Efforts are being made to study fuel cell R&D more cooperatively across the country. These efforts involve the National Fuel Cell Program with DOD, the National Aeronautics and Space Administration, EPRI, and GRI. DOE participates with GRI and EPRI on a Fuel Cell Steering Committee to coordinate funding and planning. Still, a more intense interaction between FE, ER, and EE is needed.

One of the most important collaborations across DOE is between the energy technology programs and ER. It is essential to the objective of maintaining the science and technology leadership in the global energy markets. What is required is a creative give-and-take between people doing fundamental R&D and those doing applied R&D on the energy technologies themselves. This linkage between ER and the energy technology offices is not as strong as many believe it should be.

FE has a mechanism for improving the interaction, and it is being applied for Vision 21. Advanced research money is being used to develop a comprehensive strategy of fundamental and applied R&D to address each component of Vision 21. Such a strategy is the basis for joint planning with ER managers.
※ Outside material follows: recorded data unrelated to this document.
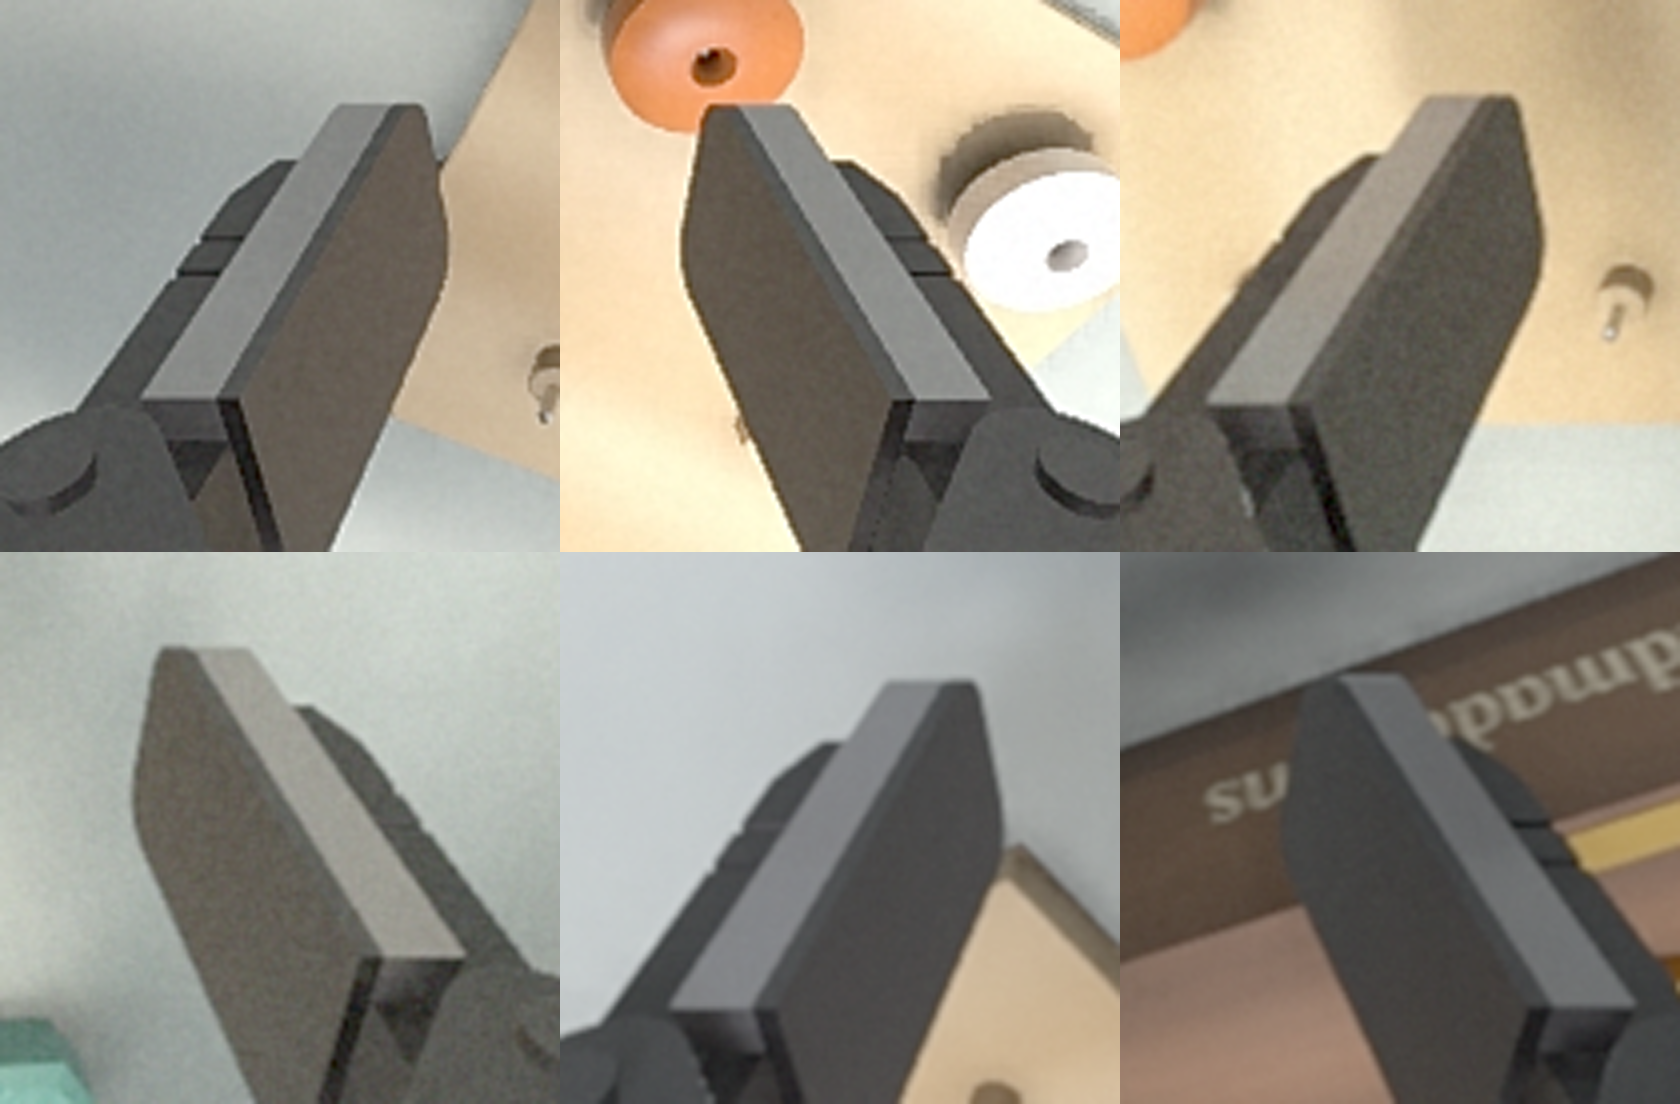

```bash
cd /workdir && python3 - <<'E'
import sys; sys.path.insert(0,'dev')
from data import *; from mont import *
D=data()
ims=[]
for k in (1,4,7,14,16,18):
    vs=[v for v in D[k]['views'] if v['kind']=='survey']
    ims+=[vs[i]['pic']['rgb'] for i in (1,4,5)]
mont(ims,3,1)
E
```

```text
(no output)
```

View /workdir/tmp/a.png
The ER money is leveraged and vice versa. This example may be a model for the energy technology and ER offices to use. A similar mechanism seems necessary to change the ad hoc interactions to more strategic interactions. Continuous cooperation is time consuming and often frustrating. Managers need incentives to invest the effort, and various schemes might work. (See Chapter 7.)

Interagency Collaboration

No regular coordination occurs between FE and DOL, particularly between USGS and MMS. Although committees have operated in the past, they seem to have become very inactive. Now there are reasons for FE to reactivate them. The first is CO2 sequestration and the second is gas production from methane hydrates. The Department of the Navy is an important part of the hydrates issue, and the EPA will be important in both. (See sections above on CO2 sequestration and methane hydrates.). Collaboration with U. S. Agency for International Development is needed to pursue joint R&D on Vision 21 technologies with developing coal-intensive countries.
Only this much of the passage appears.